For a long time now -- really ever since Arianna Huffington inexplicably gave up her right-wing politics -- KCRW in Santa Monica has been trying to find a conservative willing to take a permanent place on its talk show, "Left, Right and Center."

It hasn't been easy. Perhaps that's because Santa Monica is unfriendly territory for our kind of people. Or perhaps the conservatives who went on the show got tired of being shouted down by their co-panelists. Maybe they decided it was easier just to stay home and preach to the choir.

But the search is now over. I'm the new, permanent Mr. Right.

Why am I doing it? I suppose for much the same reason that 19th century Christian missionaries took creaky steamboats to the ends of the world: There weren't enough heathens left to convert in London or Stockholm back then, just as there aren't enough liberals left to convert in Washington today.

This isn't the first time I have set out to turn the liberal tide in Southern California.
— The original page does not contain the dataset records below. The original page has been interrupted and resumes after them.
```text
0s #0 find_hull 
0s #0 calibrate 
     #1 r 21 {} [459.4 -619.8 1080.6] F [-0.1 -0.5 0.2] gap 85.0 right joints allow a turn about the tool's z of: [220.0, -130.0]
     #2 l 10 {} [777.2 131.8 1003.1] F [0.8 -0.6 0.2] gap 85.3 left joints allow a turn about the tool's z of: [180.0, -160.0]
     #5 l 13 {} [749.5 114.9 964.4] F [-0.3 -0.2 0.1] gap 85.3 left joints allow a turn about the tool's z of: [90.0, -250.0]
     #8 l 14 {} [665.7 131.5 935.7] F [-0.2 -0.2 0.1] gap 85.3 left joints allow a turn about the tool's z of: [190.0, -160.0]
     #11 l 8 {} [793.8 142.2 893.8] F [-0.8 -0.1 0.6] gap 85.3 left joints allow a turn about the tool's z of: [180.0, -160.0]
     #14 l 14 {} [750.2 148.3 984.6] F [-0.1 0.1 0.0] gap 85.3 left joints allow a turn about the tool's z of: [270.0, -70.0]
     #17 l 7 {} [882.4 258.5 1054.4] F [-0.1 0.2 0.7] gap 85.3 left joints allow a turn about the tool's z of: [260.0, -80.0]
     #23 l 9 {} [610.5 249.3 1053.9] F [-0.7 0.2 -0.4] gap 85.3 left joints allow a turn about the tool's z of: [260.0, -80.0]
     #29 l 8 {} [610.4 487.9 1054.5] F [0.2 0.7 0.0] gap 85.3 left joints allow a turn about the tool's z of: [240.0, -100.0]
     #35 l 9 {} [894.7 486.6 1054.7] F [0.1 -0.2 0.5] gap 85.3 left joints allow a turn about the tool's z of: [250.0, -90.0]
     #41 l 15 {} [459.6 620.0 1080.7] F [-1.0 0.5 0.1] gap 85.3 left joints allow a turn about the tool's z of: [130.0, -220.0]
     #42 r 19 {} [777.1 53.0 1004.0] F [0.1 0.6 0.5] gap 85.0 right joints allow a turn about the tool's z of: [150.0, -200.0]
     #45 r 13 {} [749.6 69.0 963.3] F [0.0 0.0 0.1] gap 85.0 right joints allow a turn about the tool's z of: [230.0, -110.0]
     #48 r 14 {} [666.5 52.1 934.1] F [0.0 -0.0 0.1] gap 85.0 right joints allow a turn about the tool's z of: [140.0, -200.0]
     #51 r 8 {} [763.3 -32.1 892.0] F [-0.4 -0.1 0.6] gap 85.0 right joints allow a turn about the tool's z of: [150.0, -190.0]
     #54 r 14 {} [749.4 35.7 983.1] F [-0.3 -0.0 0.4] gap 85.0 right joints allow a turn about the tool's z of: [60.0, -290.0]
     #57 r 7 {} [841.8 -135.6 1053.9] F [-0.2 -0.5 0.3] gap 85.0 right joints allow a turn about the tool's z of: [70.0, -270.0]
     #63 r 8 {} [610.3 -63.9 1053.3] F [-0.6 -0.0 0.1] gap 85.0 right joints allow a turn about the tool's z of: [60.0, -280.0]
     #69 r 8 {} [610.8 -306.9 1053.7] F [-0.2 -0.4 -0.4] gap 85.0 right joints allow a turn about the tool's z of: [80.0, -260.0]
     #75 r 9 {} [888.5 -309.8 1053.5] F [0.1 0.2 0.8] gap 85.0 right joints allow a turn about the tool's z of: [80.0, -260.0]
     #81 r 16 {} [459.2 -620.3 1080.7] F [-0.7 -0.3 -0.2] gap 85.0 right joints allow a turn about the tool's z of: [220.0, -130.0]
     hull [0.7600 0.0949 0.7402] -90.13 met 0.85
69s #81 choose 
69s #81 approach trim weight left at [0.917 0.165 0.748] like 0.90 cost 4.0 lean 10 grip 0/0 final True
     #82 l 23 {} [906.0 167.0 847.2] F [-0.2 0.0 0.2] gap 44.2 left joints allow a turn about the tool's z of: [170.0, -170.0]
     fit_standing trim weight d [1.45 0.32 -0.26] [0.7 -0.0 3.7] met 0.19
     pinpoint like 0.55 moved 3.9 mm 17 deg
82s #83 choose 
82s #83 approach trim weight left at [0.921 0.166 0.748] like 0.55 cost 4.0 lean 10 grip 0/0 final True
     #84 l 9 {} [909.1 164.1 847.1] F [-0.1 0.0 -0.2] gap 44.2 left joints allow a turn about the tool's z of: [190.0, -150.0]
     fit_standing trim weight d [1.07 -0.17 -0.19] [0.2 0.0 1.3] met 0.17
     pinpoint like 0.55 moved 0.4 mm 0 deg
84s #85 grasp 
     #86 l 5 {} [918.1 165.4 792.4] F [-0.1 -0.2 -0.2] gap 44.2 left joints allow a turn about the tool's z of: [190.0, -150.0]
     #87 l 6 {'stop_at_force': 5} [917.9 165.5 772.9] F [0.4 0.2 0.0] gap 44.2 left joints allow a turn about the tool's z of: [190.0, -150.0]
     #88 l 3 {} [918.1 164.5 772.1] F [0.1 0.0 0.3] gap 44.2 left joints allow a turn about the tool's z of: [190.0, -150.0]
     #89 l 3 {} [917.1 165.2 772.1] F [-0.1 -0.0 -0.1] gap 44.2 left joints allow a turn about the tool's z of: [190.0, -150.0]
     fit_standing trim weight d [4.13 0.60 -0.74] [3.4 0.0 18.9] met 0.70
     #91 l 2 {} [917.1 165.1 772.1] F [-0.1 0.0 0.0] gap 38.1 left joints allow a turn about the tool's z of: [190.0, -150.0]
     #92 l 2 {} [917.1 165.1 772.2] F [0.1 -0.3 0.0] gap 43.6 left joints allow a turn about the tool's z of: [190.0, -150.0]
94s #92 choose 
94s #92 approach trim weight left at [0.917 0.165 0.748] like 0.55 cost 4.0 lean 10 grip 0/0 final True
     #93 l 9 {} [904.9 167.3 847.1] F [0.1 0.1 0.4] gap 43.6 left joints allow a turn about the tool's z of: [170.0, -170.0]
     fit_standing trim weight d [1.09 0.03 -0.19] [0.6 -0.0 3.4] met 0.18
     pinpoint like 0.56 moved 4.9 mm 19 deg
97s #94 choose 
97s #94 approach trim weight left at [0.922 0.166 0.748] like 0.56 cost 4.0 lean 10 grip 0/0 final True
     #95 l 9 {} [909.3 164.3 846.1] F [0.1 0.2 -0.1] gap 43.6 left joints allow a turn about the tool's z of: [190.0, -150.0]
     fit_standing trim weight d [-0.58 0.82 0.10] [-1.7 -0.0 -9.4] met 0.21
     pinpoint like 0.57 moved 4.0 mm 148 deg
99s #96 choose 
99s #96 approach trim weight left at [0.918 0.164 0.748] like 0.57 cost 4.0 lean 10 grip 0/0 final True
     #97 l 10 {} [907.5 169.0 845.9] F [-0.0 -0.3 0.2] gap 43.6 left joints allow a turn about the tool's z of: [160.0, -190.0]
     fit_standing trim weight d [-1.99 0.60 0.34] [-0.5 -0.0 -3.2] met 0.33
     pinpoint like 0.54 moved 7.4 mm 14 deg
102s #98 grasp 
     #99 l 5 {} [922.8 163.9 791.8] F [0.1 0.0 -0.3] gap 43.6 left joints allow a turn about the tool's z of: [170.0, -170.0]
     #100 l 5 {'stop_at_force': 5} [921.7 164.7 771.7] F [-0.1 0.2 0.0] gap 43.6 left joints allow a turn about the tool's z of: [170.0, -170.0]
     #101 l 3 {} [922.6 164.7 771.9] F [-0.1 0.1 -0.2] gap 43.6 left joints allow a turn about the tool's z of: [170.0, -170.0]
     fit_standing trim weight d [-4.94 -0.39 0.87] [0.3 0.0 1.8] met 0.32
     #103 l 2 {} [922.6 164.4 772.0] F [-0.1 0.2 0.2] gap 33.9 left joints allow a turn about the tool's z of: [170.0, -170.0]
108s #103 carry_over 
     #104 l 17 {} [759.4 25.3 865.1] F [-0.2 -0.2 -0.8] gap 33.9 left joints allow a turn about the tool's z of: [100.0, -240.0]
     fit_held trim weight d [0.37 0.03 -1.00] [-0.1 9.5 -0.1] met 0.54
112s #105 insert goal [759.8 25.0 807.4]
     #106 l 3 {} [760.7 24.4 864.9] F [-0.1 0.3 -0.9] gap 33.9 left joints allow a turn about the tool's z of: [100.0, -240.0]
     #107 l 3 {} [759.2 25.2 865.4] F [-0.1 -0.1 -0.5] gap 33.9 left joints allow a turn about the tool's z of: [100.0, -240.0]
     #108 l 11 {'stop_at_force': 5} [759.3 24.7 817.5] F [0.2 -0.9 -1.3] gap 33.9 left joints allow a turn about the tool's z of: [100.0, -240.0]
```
I was born in London, but I grew up in L.A. . And, although it was not the Democratic Party bastion it is today, the whole darn country was liberal back then. When I debated capital punishment at John Burroughs Junior High in 1960, only 35% to 40% of Americans supported it. Today more than 70% do.

I always had a taste for campaigning deep behind the lines (although this time I'm doing it over the airwaves, since I'm not actually leaving Washington, D.C.). In 1964, I went door to door passing out campaign literature in the Fairfax District and discovered just how much strength those old folks had when they slammed their doors in my face. I rarely got much past, "Hi, I'm from Goldwater for President Headquarters, and

At KCRW, the audience won't be able to slam the door on me, and most people don't have mute buttons on their radios. Those who do have the fancy cars with steering wheel mute buttons probably have a latte or tofu in their otherwise free hand and won't hit the button in time.

I calculate that hundreds of thousands of liberals tune in each week to hear the eloquent words of the L.A. Times' own premier man of the left, Robert Scheer. An equal number of New Age, fourth-dimension, spiritual humanitarians tune in to hear Arianna explain her latest distinctive angle on political reality.

My strategy is this: In the brief moments I can squeeze a word in between their soliloquies, I can steal the ears of their listeners and explain the sober, rational, conservative view of the passing political parade.